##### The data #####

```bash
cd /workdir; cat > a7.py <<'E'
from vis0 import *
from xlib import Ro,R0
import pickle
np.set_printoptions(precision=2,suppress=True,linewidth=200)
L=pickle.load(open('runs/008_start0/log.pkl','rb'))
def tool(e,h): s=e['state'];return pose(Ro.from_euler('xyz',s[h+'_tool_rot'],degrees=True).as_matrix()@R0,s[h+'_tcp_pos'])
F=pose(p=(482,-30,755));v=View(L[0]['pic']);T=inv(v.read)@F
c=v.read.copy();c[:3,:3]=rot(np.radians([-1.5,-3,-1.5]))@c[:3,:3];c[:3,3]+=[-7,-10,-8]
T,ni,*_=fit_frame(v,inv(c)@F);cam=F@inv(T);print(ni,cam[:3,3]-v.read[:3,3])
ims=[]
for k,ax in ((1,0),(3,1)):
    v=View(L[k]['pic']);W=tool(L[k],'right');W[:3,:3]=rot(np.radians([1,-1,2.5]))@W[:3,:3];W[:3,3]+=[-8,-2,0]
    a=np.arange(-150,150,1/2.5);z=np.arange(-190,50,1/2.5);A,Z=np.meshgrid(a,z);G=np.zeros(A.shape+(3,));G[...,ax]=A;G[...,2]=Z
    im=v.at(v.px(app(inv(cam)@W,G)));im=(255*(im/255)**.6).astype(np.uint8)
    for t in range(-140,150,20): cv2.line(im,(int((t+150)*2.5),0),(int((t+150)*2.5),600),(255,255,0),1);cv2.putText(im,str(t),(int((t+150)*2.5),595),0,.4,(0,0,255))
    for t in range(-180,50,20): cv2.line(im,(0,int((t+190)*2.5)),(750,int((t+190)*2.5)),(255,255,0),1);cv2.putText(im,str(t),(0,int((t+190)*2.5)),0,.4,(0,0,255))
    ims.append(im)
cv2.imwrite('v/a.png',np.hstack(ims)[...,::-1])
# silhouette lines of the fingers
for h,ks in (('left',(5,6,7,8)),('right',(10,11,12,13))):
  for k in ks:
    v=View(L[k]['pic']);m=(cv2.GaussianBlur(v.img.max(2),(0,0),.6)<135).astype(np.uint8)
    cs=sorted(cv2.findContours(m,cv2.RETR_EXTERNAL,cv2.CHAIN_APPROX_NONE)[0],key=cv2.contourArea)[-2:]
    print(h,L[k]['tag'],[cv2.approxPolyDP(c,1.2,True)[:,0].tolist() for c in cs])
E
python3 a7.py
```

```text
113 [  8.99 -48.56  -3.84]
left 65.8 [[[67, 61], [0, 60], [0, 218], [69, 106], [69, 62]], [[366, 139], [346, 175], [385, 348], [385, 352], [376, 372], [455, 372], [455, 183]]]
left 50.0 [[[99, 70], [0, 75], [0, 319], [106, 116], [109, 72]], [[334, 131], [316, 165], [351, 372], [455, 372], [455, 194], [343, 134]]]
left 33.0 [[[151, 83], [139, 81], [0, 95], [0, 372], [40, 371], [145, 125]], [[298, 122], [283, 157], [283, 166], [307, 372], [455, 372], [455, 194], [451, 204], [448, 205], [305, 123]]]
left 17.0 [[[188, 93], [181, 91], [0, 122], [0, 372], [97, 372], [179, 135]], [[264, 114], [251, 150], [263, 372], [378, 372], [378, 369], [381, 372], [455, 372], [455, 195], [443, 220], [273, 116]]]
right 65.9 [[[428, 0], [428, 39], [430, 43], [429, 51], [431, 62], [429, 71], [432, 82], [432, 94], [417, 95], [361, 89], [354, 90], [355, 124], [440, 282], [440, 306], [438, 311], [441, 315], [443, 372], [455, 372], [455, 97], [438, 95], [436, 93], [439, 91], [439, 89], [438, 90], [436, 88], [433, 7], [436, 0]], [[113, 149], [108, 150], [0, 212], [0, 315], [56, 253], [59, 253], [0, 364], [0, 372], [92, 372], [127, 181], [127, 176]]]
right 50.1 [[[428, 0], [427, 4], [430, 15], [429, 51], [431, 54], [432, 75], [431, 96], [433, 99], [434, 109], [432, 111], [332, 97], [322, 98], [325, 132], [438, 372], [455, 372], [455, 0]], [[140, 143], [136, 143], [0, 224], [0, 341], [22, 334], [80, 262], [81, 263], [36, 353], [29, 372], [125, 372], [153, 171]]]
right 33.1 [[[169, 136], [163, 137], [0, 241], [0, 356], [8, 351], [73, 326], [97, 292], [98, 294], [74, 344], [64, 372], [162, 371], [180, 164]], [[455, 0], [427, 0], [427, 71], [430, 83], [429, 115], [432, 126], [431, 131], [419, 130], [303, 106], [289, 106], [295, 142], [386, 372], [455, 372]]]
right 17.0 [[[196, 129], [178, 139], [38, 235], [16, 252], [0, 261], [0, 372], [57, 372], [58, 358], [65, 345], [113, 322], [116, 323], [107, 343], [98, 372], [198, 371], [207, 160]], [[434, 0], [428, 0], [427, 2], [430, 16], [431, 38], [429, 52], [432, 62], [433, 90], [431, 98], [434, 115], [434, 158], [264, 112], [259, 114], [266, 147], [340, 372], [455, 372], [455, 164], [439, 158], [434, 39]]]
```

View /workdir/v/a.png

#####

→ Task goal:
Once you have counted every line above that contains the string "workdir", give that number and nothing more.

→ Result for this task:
2